Em seu segundo mandato, em pesquisa Ibope feita em março de 1999, Fernando Henrique Cardoso teve 22% de taxa de avaliação boa ou ótima. Dilma Rousseff, em março de 2015, obteve apenas 12%. No início de seus primeiros mandatos, porém, os dois eram mais bem avaliados que Bolsonaro, o que também vale para Fernando Collor de Mello e Luiz Inácio Lula da Silva — este com taxa de bom ou ótimo superior à do atual presidente até no segundo mandato (49%).

A série de pesquisas mostra desgaste generalizado do governo Bolsonaro, mas a insatisfação aumentou mais acentuadamente em determinados segmentos do que em outros.
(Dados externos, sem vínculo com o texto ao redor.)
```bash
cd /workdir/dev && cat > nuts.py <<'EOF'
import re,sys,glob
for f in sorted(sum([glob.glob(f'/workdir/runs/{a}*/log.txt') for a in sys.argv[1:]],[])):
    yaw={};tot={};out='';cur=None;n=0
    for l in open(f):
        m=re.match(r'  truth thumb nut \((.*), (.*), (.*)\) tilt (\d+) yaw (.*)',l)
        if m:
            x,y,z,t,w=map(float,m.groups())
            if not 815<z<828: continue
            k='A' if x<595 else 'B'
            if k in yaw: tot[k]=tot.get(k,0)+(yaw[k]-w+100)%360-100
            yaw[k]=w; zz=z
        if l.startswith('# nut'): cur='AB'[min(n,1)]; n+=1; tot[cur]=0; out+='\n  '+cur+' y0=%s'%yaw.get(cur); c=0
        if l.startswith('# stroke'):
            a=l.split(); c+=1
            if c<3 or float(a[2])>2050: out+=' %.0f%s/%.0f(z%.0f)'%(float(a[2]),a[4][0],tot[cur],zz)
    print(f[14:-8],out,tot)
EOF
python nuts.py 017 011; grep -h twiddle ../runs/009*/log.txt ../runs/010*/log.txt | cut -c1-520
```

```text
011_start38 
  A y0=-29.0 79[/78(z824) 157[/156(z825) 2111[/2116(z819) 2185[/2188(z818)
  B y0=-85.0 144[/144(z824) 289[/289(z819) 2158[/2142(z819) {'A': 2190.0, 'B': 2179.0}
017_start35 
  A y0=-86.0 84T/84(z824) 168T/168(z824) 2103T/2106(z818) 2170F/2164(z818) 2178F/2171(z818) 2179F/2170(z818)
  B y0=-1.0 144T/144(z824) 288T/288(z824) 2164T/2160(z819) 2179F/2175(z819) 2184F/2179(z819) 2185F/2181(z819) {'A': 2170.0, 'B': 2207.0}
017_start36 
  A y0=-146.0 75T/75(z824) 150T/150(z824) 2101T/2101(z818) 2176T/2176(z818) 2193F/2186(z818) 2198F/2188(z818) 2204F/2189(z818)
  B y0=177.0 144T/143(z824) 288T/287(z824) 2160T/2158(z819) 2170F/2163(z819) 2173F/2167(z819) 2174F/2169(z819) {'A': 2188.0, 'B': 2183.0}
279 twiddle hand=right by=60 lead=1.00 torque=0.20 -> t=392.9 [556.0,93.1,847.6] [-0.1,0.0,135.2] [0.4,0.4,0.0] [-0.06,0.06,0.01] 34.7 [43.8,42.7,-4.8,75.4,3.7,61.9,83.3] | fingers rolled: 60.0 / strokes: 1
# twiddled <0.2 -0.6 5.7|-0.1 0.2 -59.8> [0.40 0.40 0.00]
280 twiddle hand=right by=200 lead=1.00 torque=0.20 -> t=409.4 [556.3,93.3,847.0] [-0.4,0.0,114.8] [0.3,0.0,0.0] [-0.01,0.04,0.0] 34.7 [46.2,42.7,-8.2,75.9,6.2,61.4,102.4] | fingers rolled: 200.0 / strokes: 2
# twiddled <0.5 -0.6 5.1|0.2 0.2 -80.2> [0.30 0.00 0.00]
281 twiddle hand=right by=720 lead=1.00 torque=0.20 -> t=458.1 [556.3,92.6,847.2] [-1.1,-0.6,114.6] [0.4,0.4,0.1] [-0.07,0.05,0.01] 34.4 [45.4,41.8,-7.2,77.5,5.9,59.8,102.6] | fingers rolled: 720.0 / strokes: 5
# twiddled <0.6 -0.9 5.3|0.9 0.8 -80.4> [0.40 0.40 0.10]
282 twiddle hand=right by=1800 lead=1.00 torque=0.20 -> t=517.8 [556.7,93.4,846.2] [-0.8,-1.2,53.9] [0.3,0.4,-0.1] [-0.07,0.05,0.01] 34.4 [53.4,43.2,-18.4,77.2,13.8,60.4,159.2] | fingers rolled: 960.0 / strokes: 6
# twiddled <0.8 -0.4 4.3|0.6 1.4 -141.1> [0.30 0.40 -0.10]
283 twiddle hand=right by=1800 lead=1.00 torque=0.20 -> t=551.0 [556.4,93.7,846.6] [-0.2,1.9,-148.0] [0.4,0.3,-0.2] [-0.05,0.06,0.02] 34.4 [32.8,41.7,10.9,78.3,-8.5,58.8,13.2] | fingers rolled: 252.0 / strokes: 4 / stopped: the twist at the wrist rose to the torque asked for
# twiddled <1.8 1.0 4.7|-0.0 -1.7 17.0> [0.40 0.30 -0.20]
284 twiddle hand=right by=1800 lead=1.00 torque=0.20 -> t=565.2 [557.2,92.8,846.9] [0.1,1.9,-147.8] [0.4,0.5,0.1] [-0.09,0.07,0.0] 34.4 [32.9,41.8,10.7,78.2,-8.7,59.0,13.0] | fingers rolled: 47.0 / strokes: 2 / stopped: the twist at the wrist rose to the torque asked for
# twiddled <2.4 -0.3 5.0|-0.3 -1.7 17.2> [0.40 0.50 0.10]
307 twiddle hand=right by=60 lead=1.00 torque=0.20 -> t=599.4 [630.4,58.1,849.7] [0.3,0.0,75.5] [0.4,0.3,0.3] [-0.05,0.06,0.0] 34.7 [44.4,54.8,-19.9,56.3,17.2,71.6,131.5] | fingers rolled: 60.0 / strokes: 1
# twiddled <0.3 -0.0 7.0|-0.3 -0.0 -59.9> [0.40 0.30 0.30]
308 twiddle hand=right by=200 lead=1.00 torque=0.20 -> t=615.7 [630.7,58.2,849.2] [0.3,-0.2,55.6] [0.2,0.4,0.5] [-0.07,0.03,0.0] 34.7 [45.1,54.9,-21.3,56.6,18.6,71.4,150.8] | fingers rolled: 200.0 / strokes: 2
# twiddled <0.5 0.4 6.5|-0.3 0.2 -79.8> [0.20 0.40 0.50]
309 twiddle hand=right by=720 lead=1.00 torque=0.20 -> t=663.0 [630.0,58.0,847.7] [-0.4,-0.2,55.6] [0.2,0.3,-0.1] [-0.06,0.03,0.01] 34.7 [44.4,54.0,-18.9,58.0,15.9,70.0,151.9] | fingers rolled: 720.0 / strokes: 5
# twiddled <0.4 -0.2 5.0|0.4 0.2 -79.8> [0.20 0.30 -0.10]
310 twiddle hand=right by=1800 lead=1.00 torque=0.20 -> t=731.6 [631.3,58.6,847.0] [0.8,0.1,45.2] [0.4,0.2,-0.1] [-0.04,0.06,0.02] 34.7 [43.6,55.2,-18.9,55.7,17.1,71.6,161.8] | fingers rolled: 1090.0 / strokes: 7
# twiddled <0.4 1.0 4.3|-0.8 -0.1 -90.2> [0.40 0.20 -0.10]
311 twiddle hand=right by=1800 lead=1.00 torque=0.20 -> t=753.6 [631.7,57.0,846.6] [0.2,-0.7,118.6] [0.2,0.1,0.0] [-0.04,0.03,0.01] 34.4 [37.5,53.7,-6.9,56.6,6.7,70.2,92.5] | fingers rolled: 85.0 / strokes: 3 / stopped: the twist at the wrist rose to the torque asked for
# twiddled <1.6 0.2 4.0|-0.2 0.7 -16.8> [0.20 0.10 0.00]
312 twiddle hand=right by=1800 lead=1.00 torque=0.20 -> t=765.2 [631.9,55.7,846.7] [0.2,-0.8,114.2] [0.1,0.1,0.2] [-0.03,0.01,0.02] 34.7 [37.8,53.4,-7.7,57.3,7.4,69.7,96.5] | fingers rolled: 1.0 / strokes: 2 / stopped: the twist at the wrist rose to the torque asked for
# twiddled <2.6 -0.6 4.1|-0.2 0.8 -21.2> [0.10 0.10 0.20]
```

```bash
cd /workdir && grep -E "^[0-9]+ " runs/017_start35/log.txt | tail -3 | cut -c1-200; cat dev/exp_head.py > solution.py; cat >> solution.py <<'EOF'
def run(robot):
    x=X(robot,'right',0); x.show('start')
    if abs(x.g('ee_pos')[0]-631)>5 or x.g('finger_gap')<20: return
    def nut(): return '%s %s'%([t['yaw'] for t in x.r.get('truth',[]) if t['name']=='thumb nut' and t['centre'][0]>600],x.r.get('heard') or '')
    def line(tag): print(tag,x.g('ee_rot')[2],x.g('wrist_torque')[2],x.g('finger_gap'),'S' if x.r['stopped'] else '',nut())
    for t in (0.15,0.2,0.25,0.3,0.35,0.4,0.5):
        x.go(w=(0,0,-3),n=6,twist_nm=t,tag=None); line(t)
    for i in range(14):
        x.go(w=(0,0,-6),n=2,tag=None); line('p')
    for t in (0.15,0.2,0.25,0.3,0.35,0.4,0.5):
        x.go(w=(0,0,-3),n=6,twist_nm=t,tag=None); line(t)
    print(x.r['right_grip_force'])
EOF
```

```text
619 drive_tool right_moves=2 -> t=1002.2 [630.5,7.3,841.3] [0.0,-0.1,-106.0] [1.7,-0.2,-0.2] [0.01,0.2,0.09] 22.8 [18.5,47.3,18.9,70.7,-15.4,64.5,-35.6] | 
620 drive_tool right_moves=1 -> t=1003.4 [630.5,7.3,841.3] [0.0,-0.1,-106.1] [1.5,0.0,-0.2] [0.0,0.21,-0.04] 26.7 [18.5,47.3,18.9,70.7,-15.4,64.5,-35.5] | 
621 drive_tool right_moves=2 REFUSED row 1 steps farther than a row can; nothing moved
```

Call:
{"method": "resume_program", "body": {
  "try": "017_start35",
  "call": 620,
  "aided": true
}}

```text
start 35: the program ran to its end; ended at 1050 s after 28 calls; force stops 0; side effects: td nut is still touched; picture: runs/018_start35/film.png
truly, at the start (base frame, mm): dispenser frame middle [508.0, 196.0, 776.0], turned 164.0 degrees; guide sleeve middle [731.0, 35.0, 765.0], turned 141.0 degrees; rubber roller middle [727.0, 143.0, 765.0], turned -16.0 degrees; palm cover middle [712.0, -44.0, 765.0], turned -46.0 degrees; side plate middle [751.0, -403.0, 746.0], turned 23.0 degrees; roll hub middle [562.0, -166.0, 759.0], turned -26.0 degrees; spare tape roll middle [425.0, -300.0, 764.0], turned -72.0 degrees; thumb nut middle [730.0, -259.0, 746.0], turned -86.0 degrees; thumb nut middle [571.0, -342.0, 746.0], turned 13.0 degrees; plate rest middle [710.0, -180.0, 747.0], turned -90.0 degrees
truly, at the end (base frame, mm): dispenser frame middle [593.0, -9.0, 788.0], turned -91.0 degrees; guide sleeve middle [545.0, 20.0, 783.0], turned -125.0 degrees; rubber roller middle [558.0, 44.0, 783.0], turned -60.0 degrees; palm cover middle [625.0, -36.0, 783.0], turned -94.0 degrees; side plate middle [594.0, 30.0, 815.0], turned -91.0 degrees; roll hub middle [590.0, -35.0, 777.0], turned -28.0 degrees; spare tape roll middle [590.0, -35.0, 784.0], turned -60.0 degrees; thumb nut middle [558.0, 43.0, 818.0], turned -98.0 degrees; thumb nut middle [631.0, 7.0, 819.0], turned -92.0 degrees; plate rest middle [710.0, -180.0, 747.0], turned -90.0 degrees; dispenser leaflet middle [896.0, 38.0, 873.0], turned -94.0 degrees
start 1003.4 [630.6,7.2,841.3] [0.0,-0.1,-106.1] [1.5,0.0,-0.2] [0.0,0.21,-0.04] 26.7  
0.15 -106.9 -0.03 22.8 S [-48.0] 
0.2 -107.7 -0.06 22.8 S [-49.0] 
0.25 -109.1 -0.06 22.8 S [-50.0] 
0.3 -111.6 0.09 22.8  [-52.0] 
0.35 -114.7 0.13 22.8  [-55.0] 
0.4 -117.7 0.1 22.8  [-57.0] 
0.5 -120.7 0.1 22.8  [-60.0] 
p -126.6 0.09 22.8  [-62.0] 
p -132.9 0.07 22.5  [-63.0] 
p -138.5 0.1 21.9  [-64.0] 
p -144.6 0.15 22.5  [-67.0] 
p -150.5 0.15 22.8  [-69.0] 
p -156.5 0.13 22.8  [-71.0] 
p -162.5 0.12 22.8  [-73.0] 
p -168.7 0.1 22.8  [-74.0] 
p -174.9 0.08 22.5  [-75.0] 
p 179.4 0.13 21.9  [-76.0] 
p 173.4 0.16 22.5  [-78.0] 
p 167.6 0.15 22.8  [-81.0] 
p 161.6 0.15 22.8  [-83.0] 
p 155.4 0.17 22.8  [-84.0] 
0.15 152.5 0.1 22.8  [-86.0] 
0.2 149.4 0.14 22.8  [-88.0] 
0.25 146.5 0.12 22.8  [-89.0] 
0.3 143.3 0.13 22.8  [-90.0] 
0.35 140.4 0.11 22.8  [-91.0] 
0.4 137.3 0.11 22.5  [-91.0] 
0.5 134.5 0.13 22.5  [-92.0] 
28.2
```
No recorte regional, por exemplo, a queda mais forte de avaliação positiva aconteceu no Nordeste. Em março, apenas 23% dos nordestinos consideravam o governo ótimo ou bom, uma queda de 19 pontos porcentuais desde janeiro.

Na divisão do eleitorado por religião, o nível de satisfação com o governo é maior entre evangélicos (41%) que entre católicos (33%), mas nos dois segmentos houve redução significativa desde janeiro (14 e 16 pontos porcentuais, respectivamente).

O porta-voz da Presidência, Otávio do Rêgo Barros, disse que pesquisas são “fotografias de momento” e que é natural o presidente enfrentar certa instabilidade para dar sequência ao seu projeto de governo.

Para a diretora executiva do Ibope, Márcia Cavallari, a velocidade da queda da aprovação de Bolsonaro está relacionada a fatos envolvendo o governo. “Há expectativa grande e imediata da população em relação à melhoria da economia, do emprego, da saúde, da educação e da segurança pública. Não é fácil equilibrar expectativa com a realidade”, disse.

Correções
20/03/2019 | 16h41

O título da primeira versão desta reportagem, publicada às 16h29, informava, incorretamente, que a taxa de ótimo do governo Bolsonaro havia caído 15% desde janeiro. A queda, no entanto, se refere às taxas de bom e ótimo. O título já foi corrigido.